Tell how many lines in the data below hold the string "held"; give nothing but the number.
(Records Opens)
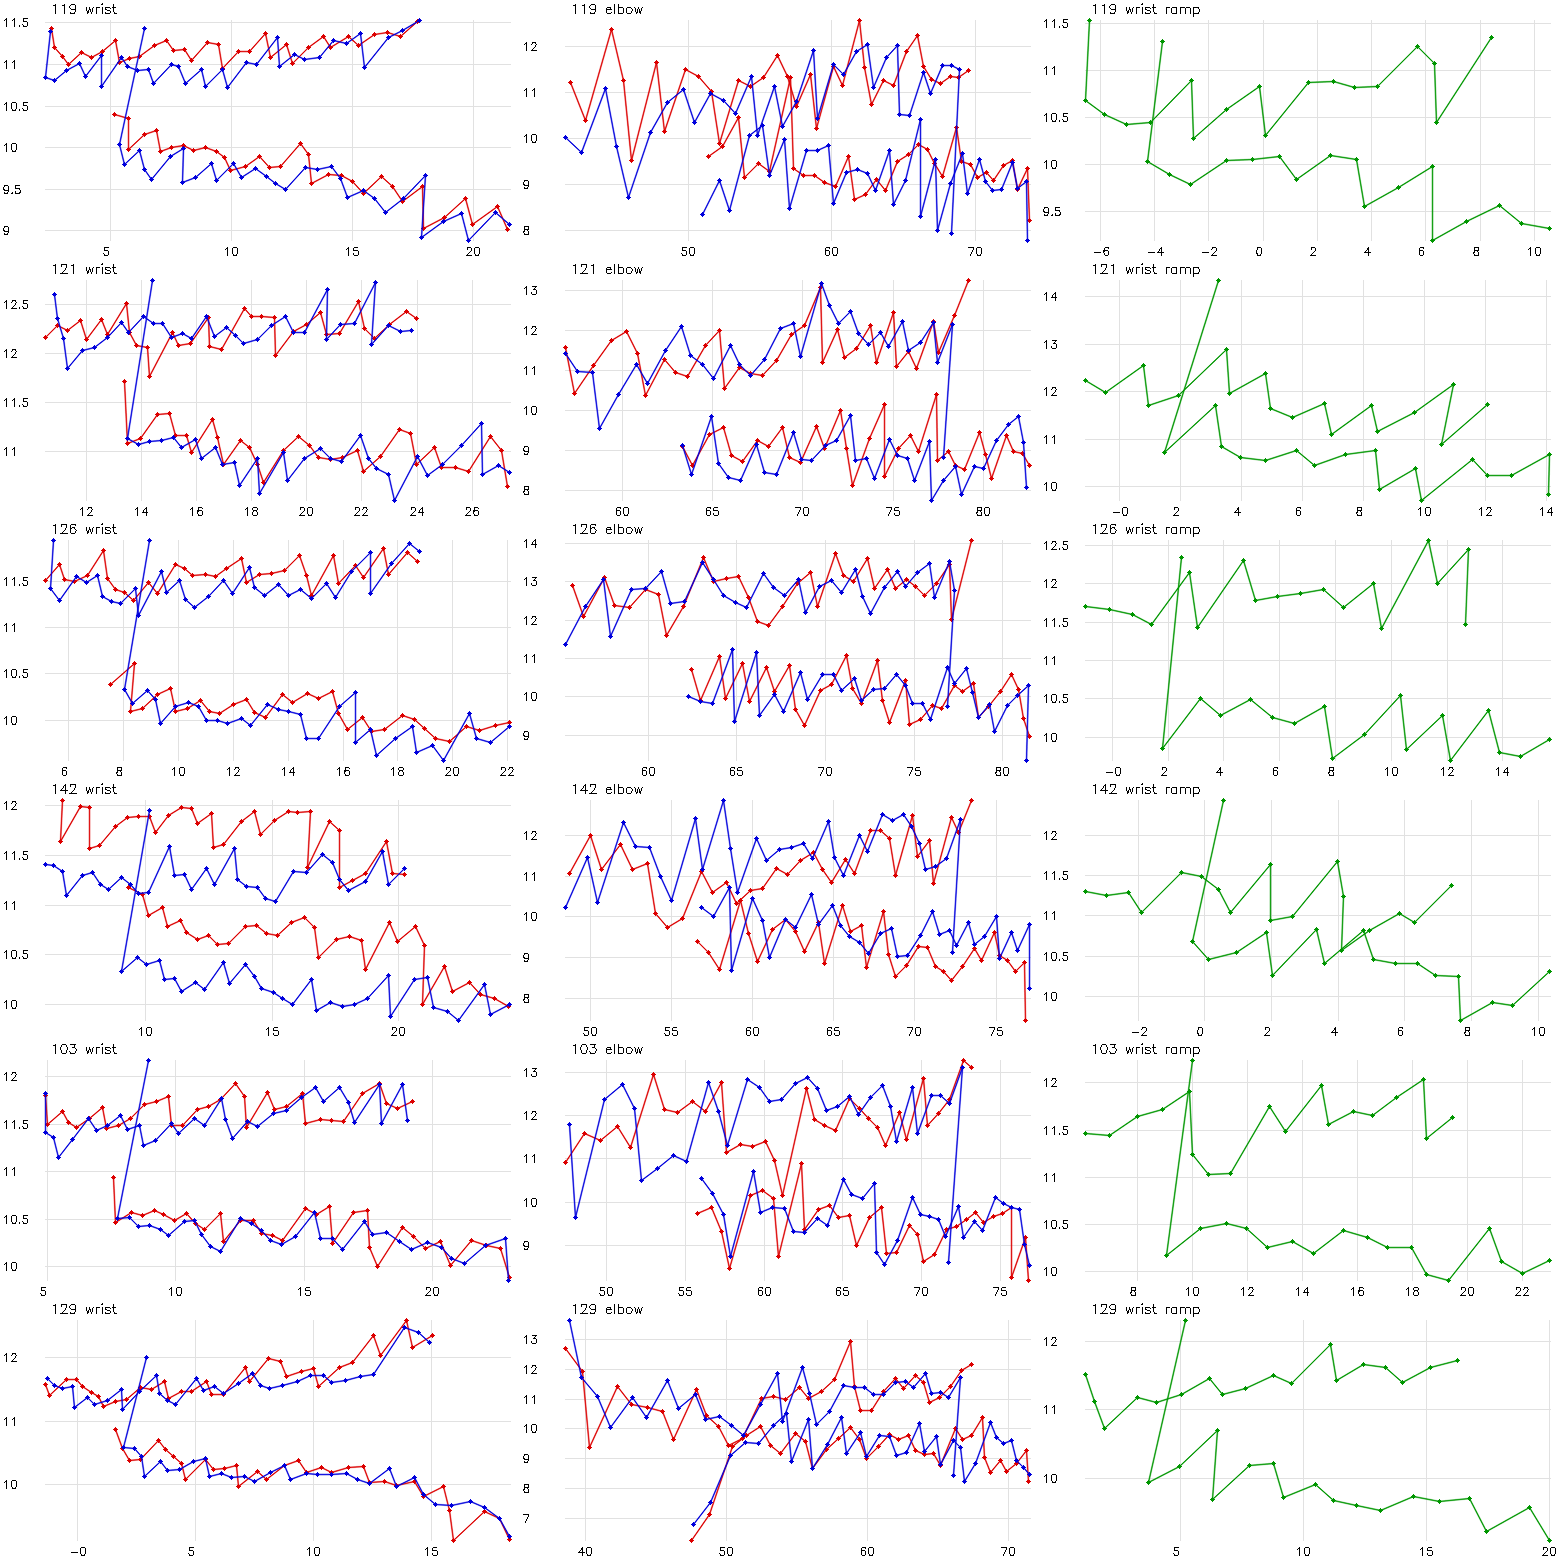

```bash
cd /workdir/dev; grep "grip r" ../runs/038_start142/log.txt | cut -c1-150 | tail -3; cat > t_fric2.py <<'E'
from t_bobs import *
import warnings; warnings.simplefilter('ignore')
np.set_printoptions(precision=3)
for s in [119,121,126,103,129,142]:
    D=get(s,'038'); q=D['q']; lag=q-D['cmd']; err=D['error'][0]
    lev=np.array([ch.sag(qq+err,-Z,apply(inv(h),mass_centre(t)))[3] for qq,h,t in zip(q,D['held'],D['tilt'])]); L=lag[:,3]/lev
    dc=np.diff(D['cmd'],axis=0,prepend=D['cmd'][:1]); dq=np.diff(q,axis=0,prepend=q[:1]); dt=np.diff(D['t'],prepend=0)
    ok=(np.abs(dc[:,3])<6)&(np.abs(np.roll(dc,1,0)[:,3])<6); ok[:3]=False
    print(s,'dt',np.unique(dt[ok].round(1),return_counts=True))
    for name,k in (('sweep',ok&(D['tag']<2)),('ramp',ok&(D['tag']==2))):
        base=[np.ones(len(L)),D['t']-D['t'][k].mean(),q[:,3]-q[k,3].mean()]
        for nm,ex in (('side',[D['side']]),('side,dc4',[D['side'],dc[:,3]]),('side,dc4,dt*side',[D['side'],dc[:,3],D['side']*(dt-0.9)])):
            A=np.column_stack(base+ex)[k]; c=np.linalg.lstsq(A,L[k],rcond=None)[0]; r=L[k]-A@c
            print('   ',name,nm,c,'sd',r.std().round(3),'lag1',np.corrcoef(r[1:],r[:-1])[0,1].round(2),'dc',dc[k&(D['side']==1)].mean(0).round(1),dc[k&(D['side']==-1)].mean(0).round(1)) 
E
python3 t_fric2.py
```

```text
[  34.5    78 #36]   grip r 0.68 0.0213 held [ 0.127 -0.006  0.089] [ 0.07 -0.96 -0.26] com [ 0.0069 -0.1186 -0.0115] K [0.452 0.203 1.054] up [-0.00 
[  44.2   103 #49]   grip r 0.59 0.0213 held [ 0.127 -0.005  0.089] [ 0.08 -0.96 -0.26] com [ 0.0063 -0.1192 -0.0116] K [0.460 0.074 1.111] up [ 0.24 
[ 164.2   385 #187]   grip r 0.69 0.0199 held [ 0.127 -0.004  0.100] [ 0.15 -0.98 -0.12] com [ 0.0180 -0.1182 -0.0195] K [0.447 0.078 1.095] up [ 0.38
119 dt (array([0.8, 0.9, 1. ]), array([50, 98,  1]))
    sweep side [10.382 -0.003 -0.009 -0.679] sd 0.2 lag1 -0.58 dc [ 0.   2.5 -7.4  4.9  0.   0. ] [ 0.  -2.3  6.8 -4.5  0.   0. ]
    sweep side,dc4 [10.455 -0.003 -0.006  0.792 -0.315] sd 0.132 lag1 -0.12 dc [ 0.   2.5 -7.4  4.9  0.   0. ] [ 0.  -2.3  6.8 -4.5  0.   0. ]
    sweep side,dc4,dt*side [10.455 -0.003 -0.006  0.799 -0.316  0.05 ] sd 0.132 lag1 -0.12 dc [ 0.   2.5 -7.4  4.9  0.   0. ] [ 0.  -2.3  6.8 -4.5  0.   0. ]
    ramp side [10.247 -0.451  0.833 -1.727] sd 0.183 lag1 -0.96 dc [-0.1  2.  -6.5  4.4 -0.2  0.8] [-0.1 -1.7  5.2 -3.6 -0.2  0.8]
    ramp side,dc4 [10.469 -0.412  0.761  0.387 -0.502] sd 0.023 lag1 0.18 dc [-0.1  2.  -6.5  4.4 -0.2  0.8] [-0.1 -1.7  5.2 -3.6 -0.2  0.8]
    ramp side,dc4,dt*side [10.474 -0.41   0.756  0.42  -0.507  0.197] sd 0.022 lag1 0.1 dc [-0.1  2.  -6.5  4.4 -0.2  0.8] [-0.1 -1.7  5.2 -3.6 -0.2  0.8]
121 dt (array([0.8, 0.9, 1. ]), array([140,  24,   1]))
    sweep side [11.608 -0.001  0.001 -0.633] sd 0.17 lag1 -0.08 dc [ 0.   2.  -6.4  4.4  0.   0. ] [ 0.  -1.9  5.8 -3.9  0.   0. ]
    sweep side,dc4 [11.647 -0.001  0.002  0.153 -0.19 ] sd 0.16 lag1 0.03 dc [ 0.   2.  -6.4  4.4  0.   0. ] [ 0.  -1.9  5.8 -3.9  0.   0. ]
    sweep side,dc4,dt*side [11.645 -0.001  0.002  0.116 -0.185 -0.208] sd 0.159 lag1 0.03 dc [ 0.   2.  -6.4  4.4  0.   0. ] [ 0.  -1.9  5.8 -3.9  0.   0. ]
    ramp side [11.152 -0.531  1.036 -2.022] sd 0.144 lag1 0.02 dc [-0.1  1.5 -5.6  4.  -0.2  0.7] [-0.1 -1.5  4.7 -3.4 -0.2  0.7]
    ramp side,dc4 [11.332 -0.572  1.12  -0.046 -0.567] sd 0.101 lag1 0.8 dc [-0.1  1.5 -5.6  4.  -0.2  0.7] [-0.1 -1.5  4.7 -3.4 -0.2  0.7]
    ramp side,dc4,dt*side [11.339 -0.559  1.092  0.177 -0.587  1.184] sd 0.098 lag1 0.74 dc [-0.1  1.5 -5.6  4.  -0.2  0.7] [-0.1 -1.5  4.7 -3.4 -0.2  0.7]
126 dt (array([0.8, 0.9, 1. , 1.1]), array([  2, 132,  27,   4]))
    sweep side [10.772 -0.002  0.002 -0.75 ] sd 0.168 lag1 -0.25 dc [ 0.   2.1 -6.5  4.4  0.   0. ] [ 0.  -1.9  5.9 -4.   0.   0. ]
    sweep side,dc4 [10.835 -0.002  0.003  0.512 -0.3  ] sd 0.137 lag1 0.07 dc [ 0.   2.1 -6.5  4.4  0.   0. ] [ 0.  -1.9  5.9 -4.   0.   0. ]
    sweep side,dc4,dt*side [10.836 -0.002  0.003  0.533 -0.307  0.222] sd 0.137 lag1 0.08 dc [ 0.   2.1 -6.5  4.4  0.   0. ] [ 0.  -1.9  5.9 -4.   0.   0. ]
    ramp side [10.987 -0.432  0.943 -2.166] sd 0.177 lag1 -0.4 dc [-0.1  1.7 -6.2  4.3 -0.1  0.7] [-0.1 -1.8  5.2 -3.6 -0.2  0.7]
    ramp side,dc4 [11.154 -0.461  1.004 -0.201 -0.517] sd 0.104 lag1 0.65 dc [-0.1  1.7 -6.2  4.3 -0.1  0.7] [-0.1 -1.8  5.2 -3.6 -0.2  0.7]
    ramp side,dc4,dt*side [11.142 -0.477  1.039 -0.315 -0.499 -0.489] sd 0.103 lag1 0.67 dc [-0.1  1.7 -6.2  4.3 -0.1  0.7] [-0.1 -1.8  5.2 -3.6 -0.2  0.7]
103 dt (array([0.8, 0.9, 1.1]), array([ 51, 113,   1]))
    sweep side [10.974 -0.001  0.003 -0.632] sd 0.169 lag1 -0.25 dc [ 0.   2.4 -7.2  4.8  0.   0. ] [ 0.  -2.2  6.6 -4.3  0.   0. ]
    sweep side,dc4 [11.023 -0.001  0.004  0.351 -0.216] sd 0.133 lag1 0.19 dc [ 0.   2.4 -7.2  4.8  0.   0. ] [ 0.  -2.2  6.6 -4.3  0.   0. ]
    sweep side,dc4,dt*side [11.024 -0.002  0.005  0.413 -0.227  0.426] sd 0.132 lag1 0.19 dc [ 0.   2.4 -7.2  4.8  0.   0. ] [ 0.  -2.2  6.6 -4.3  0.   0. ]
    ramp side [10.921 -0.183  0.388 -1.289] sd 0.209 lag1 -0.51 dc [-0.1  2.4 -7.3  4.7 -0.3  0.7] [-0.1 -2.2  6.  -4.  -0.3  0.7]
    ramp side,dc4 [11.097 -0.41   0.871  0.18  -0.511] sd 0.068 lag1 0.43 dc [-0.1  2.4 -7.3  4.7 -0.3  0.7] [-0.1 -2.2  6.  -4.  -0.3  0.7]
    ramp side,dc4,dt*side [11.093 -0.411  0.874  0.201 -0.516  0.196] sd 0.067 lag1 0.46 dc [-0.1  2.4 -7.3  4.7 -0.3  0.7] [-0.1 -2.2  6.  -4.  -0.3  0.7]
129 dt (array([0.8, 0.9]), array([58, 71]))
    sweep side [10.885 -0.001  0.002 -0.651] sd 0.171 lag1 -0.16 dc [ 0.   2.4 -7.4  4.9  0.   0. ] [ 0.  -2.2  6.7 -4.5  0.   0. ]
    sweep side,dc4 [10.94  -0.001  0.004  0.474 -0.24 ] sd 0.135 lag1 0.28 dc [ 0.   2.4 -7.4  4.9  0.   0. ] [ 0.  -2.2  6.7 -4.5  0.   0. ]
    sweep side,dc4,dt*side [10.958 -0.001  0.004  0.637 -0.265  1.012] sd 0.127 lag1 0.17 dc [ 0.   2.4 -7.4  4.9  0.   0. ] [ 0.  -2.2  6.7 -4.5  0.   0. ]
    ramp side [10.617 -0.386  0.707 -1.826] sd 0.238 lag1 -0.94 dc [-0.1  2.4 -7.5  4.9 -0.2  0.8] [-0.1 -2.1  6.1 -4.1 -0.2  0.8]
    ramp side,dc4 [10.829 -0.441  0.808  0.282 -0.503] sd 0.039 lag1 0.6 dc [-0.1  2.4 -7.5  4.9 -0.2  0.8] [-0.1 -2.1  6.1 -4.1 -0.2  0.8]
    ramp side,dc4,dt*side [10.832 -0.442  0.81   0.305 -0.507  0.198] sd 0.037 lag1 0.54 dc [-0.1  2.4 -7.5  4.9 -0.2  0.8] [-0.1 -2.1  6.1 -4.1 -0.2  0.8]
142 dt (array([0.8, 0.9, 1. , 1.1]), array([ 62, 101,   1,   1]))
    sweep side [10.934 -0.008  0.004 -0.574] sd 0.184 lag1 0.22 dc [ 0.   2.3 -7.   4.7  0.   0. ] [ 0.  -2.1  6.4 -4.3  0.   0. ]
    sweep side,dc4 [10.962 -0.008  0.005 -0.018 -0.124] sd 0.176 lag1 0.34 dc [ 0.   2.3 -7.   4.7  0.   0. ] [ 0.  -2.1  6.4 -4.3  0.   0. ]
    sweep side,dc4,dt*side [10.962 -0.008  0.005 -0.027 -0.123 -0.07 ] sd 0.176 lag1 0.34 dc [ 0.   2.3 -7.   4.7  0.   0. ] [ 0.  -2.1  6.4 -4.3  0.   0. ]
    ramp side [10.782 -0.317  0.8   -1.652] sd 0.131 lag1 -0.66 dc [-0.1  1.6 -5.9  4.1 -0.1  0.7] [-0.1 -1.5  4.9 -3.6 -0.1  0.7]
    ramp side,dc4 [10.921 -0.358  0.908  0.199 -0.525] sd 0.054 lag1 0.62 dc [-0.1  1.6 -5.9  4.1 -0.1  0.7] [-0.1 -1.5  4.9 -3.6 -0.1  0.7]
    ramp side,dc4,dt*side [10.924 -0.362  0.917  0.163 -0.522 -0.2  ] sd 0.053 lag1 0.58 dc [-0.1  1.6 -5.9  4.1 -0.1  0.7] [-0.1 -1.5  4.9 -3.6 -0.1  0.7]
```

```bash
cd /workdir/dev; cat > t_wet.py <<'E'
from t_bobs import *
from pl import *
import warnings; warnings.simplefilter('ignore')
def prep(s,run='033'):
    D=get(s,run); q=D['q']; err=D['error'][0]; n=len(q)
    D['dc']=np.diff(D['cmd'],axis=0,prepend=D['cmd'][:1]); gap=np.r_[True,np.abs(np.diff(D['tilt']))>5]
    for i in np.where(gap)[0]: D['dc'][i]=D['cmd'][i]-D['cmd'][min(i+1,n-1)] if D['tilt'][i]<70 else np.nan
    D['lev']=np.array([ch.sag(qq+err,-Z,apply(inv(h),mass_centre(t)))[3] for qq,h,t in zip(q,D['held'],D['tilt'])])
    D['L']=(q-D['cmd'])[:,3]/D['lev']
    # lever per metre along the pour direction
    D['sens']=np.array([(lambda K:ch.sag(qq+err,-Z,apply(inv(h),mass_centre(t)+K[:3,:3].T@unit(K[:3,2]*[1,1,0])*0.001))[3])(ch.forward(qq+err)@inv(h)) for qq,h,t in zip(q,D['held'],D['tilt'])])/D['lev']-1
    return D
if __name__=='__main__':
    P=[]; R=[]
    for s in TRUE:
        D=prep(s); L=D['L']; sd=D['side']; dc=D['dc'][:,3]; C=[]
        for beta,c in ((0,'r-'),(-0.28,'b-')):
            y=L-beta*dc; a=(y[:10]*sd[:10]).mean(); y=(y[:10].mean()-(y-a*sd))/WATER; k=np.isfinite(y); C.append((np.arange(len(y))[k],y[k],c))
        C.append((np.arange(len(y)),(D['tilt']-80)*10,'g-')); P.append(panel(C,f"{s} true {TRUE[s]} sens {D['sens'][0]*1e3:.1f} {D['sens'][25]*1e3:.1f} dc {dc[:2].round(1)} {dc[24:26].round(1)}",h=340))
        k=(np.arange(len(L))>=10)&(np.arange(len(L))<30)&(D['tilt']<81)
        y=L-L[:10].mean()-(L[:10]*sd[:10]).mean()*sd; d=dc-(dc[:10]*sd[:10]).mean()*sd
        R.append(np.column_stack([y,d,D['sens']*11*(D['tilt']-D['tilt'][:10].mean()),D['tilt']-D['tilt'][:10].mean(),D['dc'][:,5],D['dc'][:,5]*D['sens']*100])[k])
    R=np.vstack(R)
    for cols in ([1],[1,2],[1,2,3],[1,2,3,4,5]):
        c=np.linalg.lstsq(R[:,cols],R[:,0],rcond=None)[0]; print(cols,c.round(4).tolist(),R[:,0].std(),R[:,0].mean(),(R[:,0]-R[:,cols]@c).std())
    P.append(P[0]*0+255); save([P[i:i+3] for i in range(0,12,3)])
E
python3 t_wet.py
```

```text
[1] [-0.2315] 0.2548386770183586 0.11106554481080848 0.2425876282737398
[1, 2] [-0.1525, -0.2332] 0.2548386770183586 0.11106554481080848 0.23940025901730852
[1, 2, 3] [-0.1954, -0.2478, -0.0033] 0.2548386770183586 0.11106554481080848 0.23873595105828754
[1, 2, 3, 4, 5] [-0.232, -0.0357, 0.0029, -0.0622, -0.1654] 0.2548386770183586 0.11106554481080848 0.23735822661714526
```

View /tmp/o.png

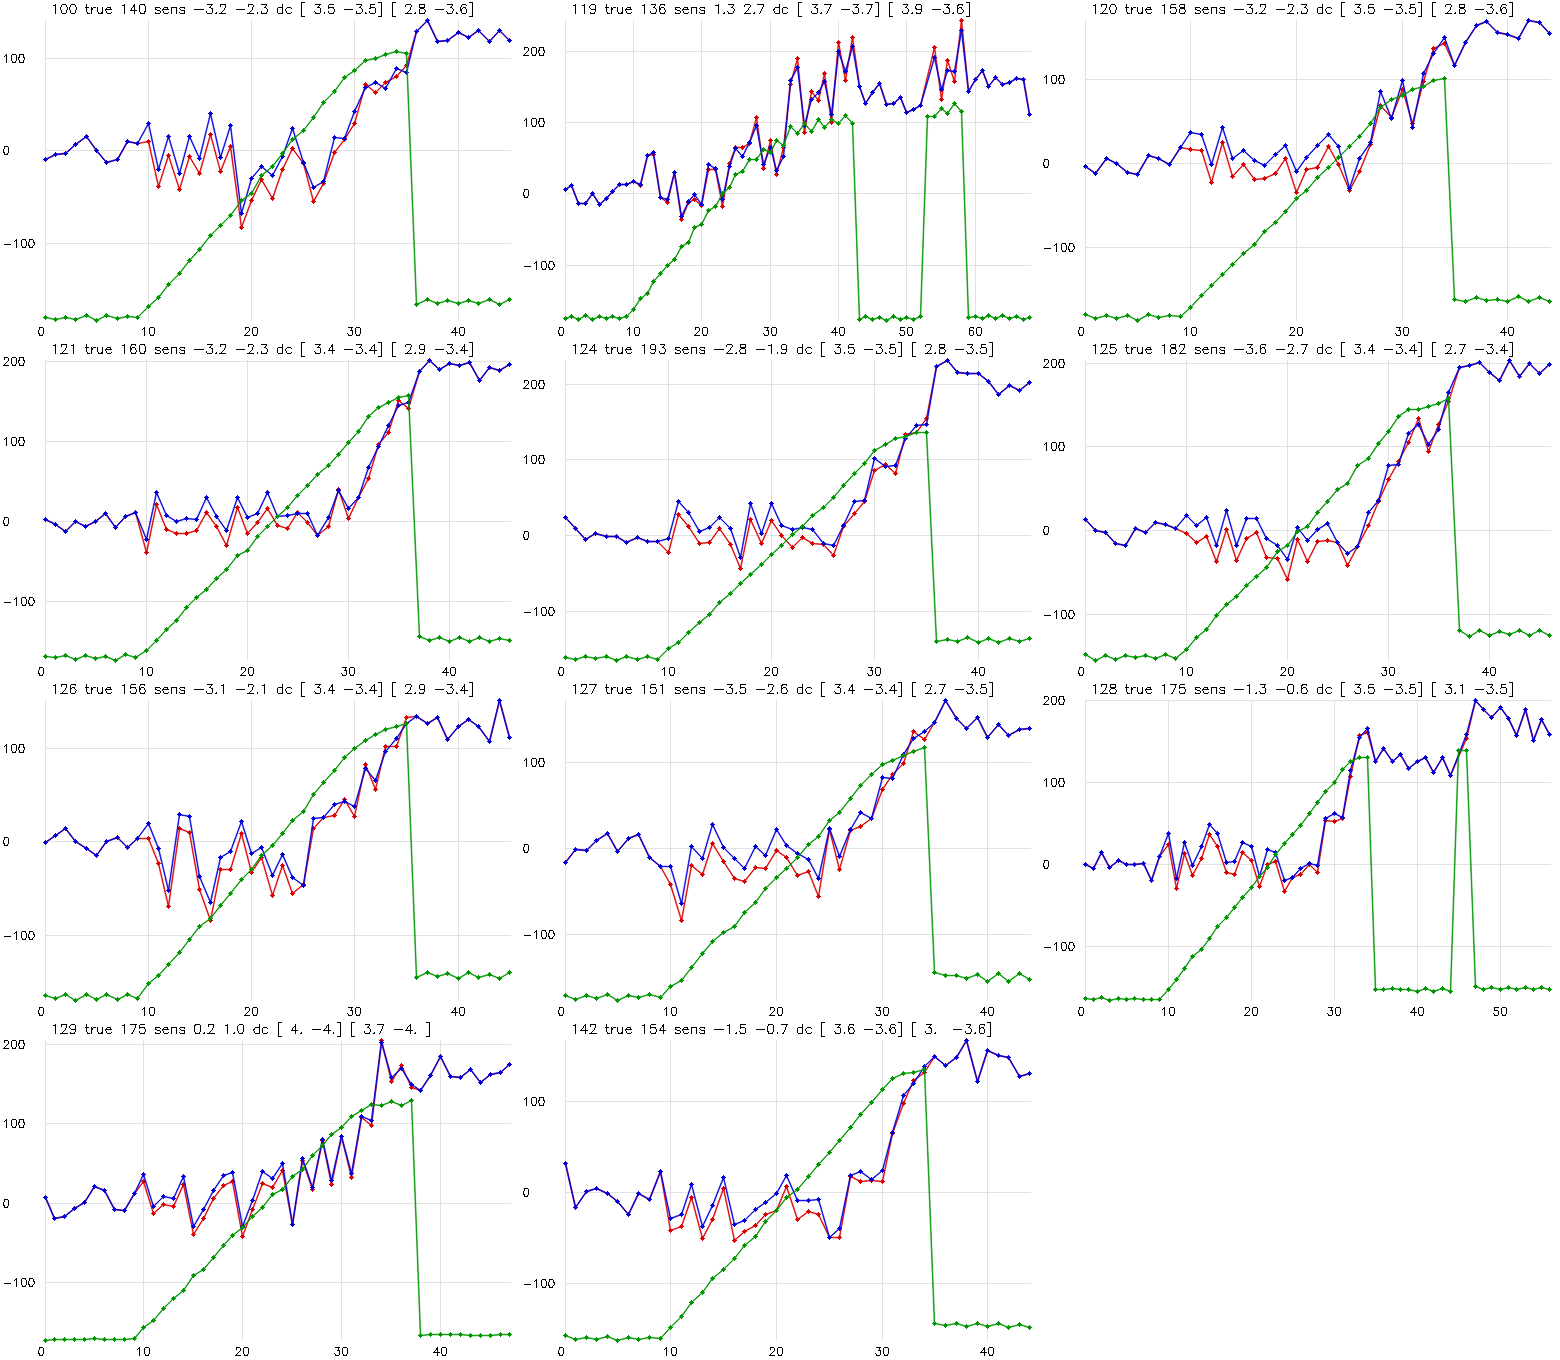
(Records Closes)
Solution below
6